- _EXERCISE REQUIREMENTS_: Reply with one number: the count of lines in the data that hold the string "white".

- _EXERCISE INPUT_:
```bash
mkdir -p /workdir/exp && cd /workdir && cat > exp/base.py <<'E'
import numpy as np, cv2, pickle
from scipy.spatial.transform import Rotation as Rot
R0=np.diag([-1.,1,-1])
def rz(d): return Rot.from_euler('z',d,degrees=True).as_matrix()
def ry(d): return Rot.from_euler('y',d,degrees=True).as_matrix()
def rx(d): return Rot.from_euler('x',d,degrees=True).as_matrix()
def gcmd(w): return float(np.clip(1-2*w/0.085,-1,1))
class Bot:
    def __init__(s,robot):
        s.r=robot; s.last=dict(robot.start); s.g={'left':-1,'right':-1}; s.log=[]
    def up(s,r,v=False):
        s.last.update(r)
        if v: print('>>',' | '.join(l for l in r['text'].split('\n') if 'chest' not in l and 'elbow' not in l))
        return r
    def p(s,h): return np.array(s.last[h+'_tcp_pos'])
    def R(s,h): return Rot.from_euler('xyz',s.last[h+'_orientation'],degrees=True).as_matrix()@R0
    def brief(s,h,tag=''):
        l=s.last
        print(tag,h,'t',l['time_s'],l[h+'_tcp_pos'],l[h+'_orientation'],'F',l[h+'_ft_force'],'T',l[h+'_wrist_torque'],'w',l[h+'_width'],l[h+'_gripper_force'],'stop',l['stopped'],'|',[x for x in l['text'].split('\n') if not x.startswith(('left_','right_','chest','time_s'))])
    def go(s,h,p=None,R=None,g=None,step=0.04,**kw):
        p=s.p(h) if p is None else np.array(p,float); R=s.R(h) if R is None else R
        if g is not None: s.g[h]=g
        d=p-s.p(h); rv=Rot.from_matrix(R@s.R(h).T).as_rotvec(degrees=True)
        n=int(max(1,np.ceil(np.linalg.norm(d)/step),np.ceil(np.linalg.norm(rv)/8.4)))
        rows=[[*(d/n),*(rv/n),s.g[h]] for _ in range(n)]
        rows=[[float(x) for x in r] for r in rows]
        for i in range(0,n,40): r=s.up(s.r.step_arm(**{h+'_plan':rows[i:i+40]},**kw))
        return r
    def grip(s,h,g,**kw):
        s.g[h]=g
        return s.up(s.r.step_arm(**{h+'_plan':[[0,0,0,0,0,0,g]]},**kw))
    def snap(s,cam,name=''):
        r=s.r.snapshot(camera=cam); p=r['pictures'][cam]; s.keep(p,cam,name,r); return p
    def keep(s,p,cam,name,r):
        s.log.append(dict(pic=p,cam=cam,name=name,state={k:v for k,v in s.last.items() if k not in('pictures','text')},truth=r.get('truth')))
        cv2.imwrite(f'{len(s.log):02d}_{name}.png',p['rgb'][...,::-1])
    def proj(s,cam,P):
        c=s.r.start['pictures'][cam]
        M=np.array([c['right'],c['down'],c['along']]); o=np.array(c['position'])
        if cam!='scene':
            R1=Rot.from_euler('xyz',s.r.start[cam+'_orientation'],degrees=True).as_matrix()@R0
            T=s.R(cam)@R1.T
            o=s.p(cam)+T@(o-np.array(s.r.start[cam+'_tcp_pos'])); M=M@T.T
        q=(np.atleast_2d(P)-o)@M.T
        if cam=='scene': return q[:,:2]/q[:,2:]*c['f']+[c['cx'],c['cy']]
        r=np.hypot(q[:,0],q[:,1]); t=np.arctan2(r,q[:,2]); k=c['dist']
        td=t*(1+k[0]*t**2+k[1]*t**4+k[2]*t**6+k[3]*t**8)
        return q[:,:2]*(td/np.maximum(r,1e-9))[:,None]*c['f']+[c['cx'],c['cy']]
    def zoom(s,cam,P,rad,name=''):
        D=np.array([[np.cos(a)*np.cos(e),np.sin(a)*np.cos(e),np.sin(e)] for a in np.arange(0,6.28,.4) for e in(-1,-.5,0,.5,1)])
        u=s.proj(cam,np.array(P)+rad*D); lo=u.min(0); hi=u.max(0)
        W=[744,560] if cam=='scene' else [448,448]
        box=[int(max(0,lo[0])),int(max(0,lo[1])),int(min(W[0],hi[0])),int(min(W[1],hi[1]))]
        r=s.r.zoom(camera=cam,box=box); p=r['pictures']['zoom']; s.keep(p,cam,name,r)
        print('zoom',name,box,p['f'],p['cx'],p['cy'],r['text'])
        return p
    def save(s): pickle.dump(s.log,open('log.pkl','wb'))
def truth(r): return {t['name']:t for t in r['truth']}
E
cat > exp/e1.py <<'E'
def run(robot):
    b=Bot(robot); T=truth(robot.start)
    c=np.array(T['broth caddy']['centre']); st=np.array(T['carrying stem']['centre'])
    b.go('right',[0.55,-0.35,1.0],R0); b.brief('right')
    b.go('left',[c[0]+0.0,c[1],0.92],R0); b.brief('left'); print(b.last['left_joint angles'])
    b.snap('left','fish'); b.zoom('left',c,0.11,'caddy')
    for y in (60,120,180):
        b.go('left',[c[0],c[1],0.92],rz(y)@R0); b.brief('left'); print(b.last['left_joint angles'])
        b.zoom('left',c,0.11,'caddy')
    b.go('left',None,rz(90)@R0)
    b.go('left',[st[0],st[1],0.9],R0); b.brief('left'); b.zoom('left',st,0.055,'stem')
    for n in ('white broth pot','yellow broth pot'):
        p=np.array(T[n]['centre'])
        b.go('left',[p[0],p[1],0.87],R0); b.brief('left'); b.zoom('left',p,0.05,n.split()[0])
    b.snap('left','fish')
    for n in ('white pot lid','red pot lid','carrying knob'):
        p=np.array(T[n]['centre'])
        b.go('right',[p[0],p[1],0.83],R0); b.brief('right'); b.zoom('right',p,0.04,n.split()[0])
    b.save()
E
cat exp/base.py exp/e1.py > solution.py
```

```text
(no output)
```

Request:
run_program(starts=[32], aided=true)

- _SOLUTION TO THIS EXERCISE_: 2